- Born: ca. 1995 (age 30–31) San Francisco, California, U.S.
- Other names: Smug Morenita
- Occupations: Illustrator, painter
- Movement: Pop art, Latin American art
- Website: Official website

= Gabriela Alemán (illustrator) =

American illustrator

Gabriela Alemán (born c. 1995), also known online as Smug Morenita, is an American visual artist and illustrator. She is a self-taught artist who creates comic-styled pop art that depicts Latinx culture and iconography.

== Biography ==
Alemán was born and raised in San Francisco, California, U.S.. She is a self-identified queer woman and a first-generation American. She is the daughter of immigrants from Nicaragua and El Salvador. Alemán grew up in the Mission District of San Francisco, where her family was once evicted from their home during the "early dot-com boom".

== Career ==
In 2019, Alemán helped to design and create the artwork for the Loteria cards passed out during the #MissionLoteria initiative in San Francisco. On December 14, 2019 Alemán was one of the artists featured at the 6th annual multidisciplinary exhibition at the Acción Latina’s Juan R. Fuentes Gallery. On February 5, 2020, Alemán was featured at the Galería de La Raza with the opening of the exhibit titled In The Name Of…?. In addition to being an artist, Gabriela Alemán is also a community organizer and activist.
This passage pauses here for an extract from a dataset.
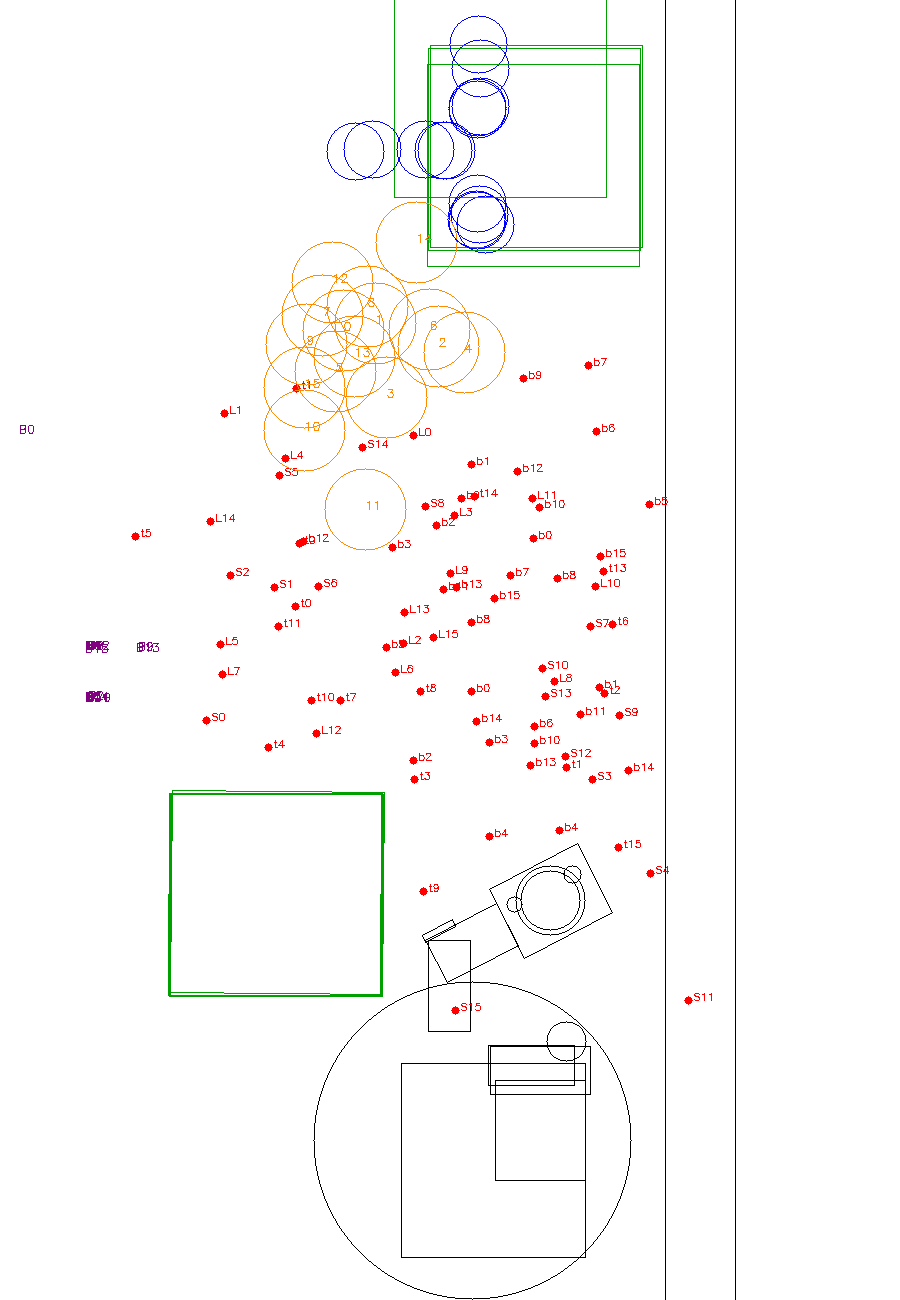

At 26 years old, Alemán co-founds the Mission Meals Coalition in order to provide fresh ingredients and meals to those in need. Alemán and her sisters created the coalition during the COVID-19 pandemic in 2020. They started out by delivering meals and groceries but now manage a community fridge providing free ingredients. The Mission Meals Coalition does not receive any government funding and is kept running by donations and volunteers. Donated items are inspected carefully and determined as safe to eat. Alemán also makes sure that many of the groceries offered are widely accepted by the Latinx community. Alemán is also the co-president of Latin@ Young Democrats of San Francisco and acted as a part time campaign manager for Gabriela López. She has also worked as a Calle 24 council member, and a Chavalos de Aqui y Allá board member.

== Works ==
- During the 2019 #MissionLoteria initiative in San Francisco, Alemán worked alongside artist Ivan C. Lopez, and Valeria Olguín to design Loteria cards.
- In 2019, Alemán's artwork was featured at the 6th annual multidisciplinary exhibition at the Acción Latina’s Juan R. Fuentes Gallery.
- Alemán's artwork was featured at the Galería de La Raza with the opening of the exhibit titled In The Name Of…?.
- Some of Alemán's artwork is featured on the website for The Center for Cultural Power.
- In 2019, Alemán did an illustration for a magazine published by El Tecolote.
- On January 14, 2019, Alemán's artwork was on view at The Ramp Gallery.
- Alemán did illustrations for Disney+ and Wells Fargo.